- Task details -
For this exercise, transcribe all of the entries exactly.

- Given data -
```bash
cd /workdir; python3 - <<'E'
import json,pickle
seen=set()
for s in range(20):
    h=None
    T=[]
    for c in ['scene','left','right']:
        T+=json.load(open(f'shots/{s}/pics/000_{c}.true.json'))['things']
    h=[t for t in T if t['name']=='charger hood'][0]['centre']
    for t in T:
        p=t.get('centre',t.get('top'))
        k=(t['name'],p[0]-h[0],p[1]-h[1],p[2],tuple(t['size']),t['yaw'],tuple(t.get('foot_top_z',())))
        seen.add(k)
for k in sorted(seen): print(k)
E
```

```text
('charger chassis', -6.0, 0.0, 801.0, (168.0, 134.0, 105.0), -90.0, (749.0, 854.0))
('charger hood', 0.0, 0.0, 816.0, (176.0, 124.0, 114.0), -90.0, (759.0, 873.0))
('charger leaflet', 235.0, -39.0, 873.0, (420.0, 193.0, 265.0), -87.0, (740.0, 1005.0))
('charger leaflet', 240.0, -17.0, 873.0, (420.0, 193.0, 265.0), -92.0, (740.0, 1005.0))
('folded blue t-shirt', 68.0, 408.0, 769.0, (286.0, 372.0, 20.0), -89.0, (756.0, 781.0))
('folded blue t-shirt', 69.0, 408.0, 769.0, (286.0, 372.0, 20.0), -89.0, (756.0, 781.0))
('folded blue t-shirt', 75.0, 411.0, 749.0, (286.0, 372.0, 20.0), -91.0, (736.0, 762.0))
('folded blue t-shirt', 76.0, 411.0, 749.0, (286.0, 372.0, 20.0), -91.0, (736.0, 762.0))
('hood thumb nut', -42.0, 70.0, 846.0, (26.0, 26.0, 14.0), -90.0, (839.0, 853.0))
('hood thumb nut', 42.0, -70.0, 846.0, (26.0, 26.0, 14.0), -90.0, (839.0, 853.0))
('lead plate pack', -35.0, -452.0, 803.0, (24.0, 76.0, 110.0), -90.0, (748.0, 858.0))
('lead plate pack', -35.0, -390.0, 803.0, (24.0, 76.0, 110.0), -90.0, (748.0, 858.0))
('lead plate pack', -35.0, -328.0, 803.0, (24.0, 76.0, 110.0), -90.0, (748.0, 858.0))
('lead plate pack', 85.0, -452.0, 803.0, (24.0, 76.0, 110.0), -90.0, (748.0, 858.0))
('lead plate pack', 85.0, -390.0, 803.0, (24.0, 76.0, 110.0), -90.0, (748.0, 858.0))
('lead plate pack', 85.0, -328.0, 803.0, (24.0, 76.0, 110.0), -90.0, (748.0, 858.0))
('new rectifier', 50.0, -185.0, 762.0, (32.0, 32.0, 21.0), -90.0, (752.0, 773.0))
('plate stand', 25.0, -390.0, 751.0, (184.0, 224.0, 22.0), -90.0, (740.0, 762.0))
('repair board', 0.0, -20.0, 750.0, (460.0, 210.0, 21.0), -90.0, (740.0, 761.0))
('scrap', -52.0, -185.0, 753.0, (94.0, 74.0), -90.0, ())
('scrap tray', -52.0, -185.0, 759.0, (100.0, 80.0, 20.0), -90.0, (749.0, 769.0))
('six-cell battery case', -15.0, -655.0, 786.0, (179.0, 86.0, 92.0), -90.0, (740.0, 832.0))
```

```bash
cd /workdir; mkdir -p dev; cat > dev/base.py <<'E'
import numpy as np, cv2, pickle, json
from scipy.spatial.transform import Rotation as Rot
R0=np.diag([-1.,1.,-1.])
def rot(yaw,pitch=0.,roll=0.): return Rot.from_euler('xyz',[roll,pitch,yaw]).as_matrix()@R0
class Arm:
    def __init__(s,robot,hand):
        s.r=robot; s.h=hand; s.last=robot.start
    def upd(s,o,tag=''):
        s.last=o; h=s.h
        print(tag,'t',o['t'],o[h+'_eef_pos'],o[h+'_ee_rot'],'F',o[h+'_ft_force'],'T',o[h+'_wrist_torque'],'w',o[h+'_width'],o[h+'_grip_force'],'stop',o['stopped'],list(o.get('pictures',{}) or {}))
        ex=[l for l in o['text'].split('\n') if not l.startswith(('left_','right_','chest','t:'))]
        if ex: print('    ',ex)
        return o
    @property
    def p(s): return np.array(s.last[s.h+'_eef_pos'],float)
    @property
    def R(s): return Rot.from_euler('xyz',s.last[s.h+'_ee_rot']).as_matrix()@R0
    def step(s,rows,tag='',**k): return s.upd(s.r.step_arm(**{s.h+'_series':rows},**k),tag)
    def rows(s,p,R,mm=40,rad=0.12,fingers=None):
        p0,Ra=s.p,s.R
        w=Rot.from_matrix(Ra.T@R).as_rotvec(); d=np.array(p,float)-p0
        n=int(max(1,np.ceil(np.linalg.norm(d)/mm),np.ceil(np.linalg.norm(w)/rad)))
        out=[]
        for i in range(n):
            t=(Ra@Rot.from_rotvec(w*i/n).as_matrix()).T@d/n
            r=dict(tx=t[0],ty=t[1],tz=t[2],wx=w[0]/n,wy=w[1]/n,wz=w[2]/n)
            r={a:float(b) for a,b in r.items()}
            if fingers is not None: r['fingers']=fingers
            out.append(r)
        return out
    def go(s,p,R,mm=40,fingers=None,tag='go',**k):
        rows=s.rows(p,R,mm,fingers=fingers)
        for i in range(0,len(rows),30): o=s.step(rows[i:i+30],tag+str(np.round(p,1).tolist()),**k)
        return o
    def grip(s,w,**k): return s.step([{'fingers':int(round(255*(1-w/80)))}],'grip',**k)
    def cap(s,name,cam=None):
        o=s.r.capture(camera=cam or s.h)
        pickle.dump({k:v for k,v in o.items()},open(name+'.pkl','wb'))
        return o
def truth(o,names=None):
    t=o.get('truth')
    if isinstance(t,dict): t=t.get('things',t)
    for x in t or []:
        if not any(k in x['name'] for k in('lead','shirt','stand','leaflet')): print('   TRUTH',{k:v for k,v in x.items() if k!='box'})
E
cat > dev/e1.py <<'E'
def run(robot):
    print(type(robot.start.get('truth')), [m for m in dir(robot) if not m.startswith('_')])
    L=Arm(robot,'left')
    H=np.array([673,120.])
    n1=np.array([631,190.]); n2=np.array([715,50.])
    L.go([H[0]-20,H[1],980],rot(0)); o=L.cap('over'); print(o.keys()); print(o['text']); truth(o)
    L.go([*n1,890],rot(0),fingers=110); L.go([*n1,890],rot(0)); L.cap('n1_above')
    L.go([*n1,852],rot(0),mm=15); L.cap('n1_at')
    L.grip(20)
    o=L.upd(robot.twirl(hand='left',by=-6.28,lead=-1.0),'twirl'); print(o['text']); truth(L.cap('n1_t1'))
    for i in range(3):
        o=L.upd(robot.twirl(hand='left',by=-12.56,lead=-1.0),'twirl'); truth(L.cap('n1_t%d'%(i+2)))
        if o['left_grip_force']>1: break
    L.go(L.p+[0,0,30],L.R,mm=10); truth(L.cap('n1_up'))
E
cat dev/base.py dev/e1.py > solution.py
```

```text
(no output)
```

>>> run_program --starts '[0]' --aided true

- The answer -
```bash
cd /workdir; python3 - <<'E'
import json,pickle
seen=set()
for s in range(20):
    h=None
    T=[]
    for c in ['scene','left','right']:
        T+=json.load(open(f'shots/{s}/pics/000_{c}.true.json'))['things']
    h=[t for t in T if t['name']=='charger hood'][0]['centre']
    for t in T:
        p=t.get('centre',t.get('top'))
        k=(t['name'],p[0]-h[0],p[1]-h[1],p[2],tuple(t['size']),t['yaw'],tuple(t.get('foot_top_z',())))
        seen.add(k)
for k in sorted(seen): print(k)
E
```

```text
('charger chassis', -6.0, 0.0, 801.0, (168.0, 134.0, 105.0), -90.0, (749.0, 854.0))
('charger hood', 0.0, 0.0, 816.0, (176.0, 124.0, 114.0), -90.0, (759.0, 873.0))
('charger leaflet', 235.0, -39.0, 873.0, (420.0, 193.0, 265.0), -87.0, (740.0, 1005.0))
('charger leaflet', 240.0, -17.0, 873.0, (420.0, 193.0, 265.0), -92.0, (740.0, 1005.0))
('folded blue t-shirt', 68.0, 408.0, 769.0, (286.0, 372.0, 20.0), -89.0, (756.0, 781.0))
('folded blue t-shirt', 69.0, 408.0, 769.0, (286.0, 372.0, 20.0), -89.0, (756.0, 781.0))
('folded blue t-shirt', 75.0, 411.0, 749.0, (286.0, 372.0, 20.0), -91.0, (736.0, 762.0))
('folded blue t-shirt', 76.0, 411.0, 749.0, (286.0, 372.0, 20.0), -91.0, (736.0, 762.0))
('hood thumb nut', -42.0, 70.0, 846.0, (26.0, 26.0, 14.0), -90.0, (839.0, 853.0))
('hood thumb nut', 42.0, -70.0, 846.0, (26.0, 26.0, 14.0), -90.0, (839.0, 853.0))
('lead plate pack', -35.0, -452.0, 803.0, (24.0, 76.0, 110.0), -90.0, (748.0, 858.0))
('lead plate pack', -35.0, -390.0, 803.0, (24.0, 76.0, 110.0), -90.0, (748.0, 858.0))
('lead plate pack', -35.0, -328.0, 803.0, (24.0, 76.0, 110.0), -90.0, (748.0, 858.0))
('lead plate pack', 85.0, -452.0, 803.0, (24.0, 76.0, 110.0), -90.0, (748.0, 858.0))
('lead plate pack', 85.0, -390.0, 803.0, (24.0, 76.0, 110.0), -90.0, (748.0, 858.0))
('lead plate pack', 85.0, -328.0, 803.0, (24.0, 76.0, 110.0), -90.0, (748.0, 858.0))
('new rectifier', 50.0, -185.0, 762.0, (32.0, 32.0, 21.0), -90.0, (752.0, 773.0))
('plate stand', 25.0, -390.0, 751.0, (184.0, 224.0, 22.0), -90.0, (740.0, 762.0))
('repair board', 0.0, -20.0, 750.0, (460.0, 210.0, 21.0), -90.0, (740.0, 761.0))
('scrap', -52.0, -185.0, 753.0, (94.0, 74.0), -90.0, ())
('scrap tray', -52.0, -185.0, 759.0, (100.0, 80.0, 20.0), -90.0, (749.0, 769.0))
('six-cell battery case', -15.0, -655.0, 786.0, (179.0, 86.0, 92.0), -90.0, (740.0, 832.0))
```

```bash
cd /workdir; mkdir -p dev; cat > dev/base.py <<'E'
import numpy as np, cv2, pickle, json
from scipy.spatial.transform import Rotation as Rot
R0=np.diag([-1.,1.,-1.])
def rot(yaw,pitch=0.,roll=0.): return Rot.from_euler('xyz',[roll,pitch,yaw]).as_matrix()@R0
class Arm:
    def __init__(s,robot,hand):
        s.r=robot; s.h=hand; s.last=robot.start
    def upd(s,o,tag=''):
        s.last=o; h=s.h
        print(tag,'t',o['t'],o[h+'_eef_pos'],o[h+'_ee_rot'],'F',o[h+'_ft_force'],'T',o[h+'_wrist_torque'],'w',o[h+'_width'],o[h+'_grip_force'],'stop',o['stopped'],list(o.get('pictures',{}) or {}))
        ex=[l for l in o['text'].split('\n') if not l.startswith(('left_','right_','chest','t:'))]
        if ex: print('    ',ex)
        return o
    @property
    def p(s): return np.array(s.last[s.h+'_eef_pos'],float)
    @property
    def R(s): return Rot.from_euler('xyz',s.last[s.h+'_ee_rot']).as_matrix()@R0
    def step(s,rows,tag='',**k): return s.upd(s.r.step_arm(**{s.h+'_series':rows},**k),tag)
    def rows(s,p,R,mm=40,rad=0.12,fingers=None):
        p0,Ra=s.p,s.R
        w=Rot.from_matrix(Ra.T@R).as_rotvec(); d=np.array(p,float)-p0
        n=int(max(1,np.ceil(np.linalg.norm(d)/mm),np.ceil(np.linalg.norm(w)/rad)))
        out=[]
        for i in range(n):
            t=(Ra@Rot.from_rotvec(w*i/n).as_matrix()).T@d/n
            r=dict(tx=t[0],ty=t[1],tz=t[2],wx=w[0]/n,wy=w[1]/n,wz=w[2]/n)
            r={a:float(b) for a,b in r.items()}
            if fingers is not None: r['fingers']=fingers
            out.append(r)
        return out
    def go(s,p,R,mm=40,fingers=None,tag='go',**k):
        rows=s.rows(p,R,mm,fingers=fingers)
        for i in range(0,len(rows),30): o=s.step(rows[i:i+30],tag+str(np.round(p,1).tolist()),**k)
        return o
    def grip(s,w,**k): return s.step([{'fingers':int(round(255*(1-w/80)))}],'grip',**k)
    def cap(s,name,cam=None):
        o=s.r.capture(camera=cam or s.h)
        pickle.dump({k:v for k,v in o.items()},open(name+'.pkl','wb'))
        return o
def truth(o,names=None):
    t=o.get('truth')
    if isinstance(t,dict): t=t.get('things',t)
    for x in t or []:
        if not any(k in x['name'] for k in('lead','shirt','stand','leaflet')): print('   TRUTH',{k:v for k,v in x.items() if k!='box'})
E
cat > dev/e1.py <<'E'
def run(robot):
    print(type(robot.start.get('truth')), [m for m in dir(robot) if not m.startswith('_')])
    L=Arm(robot,'left')
    H=np.array([673,120.])
    n1=np.array([631,190.]); n2=np.array([715,50.])
    L.go([H[0]-20,H[1],980],rot(0)); o=L.cap('over'); print(o.keys()); print(o['text']); truth(o)
    L.go([*n1,890],rot(0),fingers=110); L.go([*n1,890],rot(0)); L.cap('n1_above')
    L.go([*n1,852],rot(0),mm=15); L.cap('n1_at')
    L.grip(20)
    o=L.upd(robot.twirl(hand='left',by=-6.28,lead=-1.0),'twirl'); print(o['text']); truth(L.cap('n1_t1'))
    for i in range(3):
        o=L.upd(robot.twirl(hand='left',by=-12.56,lead=-1.0),'twirl'); truth(L.cap('n1_t%d'%(i+2)))
        if o['left_grip_force']>1: break
    L.go(L.p+[0,0,30],L.R,mm=10); truth(L.cap('n1_up'))
E
cat dev/base.py dev/e1.py > solution.py
```

```text
(no output)
```

>>> run_program --starts '[0]' --aided true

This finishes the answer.